Шрифт:
Интервал:
Закладка:
У Мизюни, впрочем, также было не очень. Казалось бы, собственная квартира (ладно, не собственная. однако – в полном распоряжении): большая комната, коридорчик, прихожая, кухонька в закутке, два окна, по-птичьи взирающих сверху на Ординарную улицу. Басков этого района совершенно не знал. Как-то так получилось, что никаких дел у него в этой части города ранее не было. То есть, проскакивал иногда, конечно, в основном по Кировскому проспекту – ныне Каменноостровскому, выходящему дальней своей перспективой куда-то на Острова. Но это уже совсем другая страна. А оказалось – садики, скрытые за домами, скопища низких строений, напоминающие детские, из песка. городки, Большой проспект, Малый проспект, как на Васильевском острове, две Пушкарские улицы, тоже – большая и малая, а поперек, будто именно здесь Петр намечал свои фантастические каналы, ряд узеньких улиц, таких, что две легковые машины уже не могли бы разъехаться. Почему-то, как на подбор, с областными названиями: Гатчинская, Ижорская, Ропшинская, Колпинская, Ораниенбаумская… Даже знаменитая улица Бармалеева, да-да, та самая, которая породила когда-то сказочный персонаж. Чуковский увидел название, и воображение заработало. Сквозные дворы, проходы, кое-где – лысый стародавний булыжник. А на Мизюнином доме – две острые башенки, крытые черепицей. Такая была, по-видимому, прихоть у архитектора.

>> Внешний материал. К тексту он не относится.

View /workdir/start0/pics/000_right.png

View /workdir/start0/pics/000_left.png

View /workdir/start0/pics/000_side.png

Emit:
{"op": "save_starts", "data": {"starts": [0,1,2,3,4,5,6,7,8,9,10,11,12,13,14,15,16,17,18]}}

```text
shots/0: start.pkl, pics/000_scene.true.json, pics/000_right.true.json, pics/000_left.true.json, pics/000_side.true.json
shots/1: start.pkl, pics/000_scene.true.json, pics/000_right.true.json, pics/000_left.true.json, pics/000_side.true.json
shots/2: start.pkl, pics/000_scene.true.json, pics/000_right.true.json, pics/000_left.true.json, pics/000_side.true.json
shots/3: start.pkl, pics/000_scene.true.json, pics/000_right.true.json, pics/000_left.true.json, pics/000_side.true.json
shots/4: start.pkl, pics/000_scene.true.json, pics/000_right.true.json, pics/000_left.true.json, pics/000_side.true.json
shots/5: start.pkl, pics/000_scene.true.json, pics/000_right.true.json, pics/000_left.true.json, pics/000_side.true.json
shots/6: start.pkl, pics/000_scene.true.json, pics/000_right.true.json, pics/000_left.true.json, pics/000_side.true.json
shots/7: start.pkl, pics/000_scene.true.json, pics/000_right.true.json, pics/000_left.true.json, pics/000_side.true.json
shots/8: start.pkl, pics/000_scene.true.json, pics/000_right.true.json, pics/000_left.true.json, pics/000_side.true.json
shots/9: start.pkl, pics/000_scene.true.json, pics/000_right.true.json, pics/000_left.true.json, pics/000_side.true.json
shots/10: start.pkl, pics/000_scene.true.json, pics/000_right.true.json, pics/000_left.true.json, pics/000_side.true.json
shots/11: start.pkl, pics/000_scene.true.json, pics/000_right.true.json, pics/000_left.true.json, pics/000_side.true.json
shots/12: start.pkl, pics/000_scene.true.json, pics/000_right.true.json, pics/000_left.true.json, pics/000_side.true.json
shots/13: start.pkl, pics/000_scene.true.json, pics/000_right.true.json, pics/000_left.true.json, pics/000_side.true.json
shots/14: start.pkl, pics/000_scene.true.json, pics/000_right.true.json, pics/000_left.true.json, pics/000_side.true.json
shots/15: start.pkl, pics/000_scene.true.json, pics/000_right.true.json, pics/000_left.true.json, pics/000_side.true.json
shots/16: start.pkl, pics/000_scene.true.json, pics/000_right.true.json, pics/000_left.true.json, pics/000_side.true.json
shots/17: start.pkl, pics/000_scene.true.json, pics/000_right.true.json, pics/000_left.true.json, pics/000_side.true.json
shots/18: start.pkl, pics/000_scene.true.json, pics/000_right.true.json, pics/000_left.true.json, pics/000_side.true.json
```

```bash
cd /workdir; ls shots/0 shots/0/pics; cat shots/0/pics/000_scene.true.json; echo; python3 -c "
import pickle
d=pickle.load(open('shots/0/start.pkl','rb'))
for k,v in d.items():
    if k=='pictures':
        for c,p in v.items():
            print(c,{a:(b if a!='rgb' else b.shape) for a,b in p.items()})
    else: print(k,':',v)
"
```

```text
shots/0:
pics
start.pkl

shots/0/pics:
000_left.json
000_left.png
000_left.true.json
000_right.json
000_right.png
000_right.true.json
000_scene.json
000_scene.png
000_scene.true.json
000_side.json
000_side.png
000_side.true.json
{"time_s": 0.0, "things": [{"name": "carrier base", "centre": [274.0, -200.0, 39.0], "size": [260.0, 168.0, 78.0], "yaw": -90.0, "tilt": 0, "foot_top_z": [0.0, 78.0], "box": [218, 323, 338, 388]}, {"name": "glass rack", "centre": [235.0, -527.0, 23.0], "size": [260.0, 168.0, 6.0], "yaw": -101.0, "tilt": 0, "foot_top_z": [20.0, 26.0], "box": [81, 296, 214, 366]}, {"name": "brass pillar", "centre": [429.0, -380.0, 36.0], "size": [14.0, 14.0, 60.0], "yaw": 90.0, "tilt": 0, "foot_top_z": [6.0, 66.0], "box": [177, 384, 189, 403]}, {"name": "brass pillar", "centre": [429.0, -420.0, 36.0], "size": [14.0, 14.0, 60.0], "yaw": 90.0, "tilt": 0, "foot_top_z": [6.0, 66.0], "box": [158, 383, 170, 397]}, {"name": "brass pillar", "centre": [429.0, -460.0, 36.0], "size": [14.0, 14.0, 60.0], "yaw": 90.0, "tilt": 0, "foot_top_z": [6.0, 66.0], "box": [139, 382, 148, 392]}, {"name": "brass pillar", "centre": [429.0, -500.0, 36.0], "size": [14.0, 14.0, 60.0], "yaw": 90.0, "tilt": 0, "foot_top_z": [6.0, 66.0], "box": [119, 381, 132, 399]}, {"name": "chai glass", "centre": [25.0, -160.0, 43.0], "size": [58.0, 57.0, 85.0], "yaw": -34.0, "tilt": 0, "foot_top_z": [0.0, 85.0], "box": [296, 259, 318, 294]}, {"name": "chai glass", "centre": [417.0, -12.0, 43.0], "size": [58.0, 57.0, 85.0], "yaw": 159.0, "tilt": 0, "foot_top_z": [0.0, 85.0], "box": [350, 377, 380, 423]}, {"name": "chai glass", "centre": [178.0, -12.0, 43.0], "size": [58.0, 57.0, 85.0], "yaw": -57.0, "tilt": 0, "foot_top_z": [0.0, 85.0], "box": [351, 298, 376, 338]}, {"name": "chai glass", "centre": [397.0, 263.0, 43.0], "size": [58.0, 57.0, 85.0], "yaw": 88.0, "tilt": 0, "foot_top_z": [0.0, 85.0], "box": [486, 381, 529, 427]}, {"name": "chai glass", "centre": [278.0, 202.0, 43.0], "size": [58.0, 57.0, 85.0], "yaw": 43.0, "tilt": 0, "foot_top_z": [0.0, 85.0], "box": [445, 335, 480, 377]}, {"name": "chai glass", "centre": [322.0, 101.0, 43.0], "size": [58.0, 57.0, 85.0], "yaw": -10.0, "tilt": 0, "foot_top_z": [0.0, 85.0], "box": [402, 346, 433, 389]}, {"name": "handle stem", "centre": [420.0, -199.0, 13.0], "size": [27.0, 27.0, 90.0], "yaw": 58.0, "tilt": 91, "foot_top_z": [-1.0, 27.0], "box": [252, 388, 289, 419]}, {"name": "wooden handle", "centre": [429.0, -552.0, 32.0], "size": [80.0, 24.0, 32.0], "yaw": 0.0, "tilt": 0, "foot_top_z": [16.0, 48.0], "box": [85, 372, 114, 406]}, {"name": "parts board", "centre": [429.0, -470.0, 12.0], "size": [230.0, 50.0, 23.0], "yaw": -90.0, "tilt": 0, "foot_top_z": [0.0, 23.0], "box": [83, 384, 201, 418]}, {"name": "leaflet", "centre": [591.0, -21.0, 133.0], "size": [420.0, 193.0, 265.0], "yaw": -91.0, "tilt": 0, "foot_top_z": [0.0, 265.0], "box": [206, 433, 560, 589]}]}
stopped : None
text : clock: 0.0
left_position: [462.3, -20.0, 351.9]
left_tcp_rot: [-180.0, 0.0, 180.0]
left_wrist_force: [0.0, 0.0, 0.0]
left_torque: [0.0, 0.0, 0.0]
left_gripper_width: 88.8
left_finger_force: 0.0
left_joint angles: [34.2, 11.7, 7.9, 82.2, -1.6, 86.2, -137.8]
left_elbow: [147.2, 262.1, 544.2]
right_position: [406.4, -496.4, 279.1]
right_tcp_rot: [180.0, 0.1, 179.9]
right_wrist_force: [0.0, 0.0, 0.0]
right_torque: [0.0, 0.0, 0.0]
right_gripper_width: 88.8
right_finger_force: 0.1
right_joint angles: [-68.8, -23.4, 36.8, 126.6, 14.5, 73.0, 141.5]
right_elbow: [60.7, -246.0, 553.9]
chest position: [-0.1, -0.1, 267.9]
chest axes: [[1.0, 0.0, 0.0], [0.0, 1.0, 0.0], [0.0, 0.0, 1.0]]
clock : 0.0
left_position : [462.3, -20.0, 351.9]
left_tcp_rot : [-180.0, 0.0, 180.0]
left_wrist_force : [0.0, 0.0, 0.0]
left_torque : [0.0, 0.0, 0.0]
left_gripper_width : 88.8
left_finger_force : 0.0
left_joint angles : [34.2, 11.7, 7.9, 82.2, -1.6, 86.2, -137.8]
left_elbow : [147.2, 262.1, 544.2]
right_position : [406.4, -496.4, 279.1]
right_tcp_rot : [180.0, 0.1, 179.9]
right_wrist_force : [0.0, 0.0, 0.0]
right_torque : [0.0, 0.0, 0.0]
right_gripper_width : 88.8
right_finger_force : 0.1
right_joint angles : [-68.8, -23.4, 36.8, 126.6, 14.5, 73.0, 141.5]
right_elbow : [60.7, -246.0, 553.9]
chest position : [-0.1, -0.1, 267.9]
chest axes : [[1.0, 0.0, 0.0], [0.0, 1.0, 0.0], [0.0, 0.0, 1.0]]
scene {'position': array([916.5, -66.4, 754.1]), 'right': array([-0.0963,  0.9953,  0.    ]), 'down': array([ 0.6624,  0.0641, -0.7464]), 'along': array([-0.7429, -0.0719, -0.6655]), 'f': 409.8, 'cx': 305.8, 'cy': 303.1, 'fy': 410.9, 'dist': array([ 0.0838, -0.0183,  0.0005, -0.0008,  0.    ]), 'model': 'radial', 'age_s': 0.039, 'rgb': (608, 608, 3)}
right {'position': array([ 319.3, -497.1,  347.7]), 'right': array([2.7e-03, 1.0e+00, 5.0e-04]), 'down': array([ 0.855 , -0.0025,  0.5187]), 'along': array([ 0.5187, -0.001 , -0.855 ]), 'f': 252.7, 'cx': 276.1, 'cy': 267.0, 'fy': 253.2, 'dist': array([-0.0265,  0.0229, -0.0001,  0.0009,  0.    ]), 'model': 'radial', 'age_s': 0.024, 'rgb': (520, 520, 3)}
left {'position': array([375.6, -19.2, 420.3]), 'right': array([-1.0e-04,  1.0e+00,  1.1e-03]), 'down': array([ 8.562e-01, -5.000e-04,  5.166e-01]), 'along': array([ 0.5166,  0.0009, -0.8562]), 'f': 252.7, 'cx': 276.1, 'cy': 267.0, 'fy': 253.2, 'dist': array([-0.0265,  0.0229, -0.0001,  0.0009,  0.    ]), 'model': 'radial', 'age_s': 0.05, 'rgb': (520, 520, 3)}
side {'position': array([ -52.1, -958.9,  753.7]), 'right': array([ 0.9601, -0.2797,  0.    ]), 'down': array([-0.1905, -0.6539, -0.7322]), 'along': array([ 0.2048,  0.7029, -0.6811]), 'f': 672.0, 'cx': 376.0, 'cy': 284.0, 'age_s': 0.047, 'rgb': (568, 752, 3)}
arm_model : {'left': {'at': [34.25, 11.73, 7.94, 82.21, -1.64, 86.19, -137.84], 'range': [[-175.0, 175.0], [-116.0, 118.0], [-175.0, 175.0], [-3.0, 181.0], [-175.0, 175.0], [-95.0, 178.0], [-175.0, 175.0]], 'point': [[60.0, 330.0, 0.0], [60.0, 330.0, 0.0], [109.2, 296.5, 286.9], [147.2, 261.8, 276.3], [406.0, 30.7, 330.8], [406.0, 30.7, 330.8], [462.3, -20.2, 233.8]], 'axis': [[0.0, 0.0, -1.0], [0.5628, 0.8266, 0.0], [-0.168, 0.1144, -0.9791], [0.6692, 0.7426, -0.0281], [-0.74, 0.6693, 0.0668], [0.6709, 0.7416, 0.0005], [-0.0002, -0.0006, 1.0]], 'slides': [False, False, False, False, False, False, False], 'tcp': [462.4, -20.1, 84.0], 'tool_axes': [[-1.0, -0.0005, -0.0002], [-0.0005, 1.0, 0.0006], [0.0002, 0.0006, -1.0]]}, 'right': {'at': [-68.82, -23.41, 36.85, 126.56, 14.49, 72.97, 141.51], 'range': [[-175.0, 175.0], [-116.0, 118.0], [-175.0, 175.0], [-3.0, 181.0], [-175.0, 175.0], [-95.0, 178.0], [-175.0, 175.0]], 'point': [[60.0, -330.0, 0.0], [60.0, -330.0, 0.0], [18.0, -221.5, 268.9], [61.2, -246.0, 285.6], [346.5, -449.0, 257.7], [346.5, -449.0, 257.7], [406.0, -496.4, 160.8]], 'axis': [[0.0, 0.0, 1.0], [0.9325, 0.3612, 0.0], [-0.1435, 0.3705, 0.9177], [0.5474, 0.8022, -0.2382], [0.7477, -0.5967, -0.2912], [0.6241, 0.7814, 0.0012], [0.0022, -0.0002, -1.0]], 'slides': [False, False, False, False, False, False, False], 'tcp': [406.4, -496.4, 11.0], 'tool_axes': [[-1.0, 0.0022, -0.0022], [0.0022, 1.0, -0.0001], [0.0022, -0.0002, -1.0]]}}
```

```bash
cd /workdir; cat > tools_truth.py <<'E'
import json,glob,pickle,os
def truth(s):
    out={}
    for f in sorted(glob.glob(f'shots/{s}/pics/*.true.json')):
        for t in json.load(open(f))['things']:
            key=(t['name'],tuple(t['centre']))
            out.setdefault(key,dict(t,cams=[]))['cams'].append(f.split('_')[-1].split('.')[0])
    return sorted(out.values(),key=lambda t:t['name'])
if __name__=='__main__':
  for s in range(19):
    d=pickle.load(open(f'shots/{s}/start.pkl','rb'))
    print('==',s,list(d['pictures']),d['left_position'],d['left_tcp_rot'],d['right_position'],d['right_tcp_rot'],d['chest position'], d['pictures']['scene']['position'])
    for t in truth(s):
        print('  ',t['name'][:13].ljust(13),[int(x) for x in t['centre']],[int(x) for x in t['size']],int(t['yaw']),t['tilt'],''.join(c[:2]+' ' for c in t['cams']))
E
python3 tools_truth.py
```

Причем наличие мужа в квартире практически не ощущалось. То ли он в самом деле стал полностью виртуальным, даже память о нем перешла в какое-то новое измерение, то ли Мизюня проявила здесь такт – убрав с глаз все, что могло бы на него указать. Ни одной вещи, ни единой сколько-нибудь характерной приметы. Так он и остался для Баскова образом совершенно неосязаемым. И все равно Мизюня ни в коем случае не позволяла ему здесь ночевать. Не надо, умоляюще говорила она, прикладывая руки к груди. Не надо, не надо, не надо, пожалуйста… Басков, кстати, и сам не слишком стремился. Было в этом что-то такое, от чего его внутренне передергивало. И хотя оба раза, когда виртуальный жилец наведывался ненадолго к себе домой, то звонил из Москвы и о своем появлении обязательно предупреждал, но оставаться среди чужой тишины, среди вещей, наверное, тоже обладающих памятью, в чужом пространстве, которое занимаешь украдкой, было неловко и по коже иногда пробегал нервный холод. Не хотелось бы вляпаться в ситуацию «муж вернулся из командировки».
Поэтому в квартире Басков никогда не задерживался. И Мизюня тоже, заметно мучаясь и трепеща, никогда не пыталась его удерживать сверх необходимого. Иногда только жалобно говорила: Давай провожу тебя до метро?.. – одевалась тогда, заранее ежилась, провожала до «Петроградской». Там они целовались, в садике, где теперь – цветной балаганчик кафе, а потом Басков вновь провожал ее на Ординарную улицу. И при этом довольно часто снова поднимался наверх.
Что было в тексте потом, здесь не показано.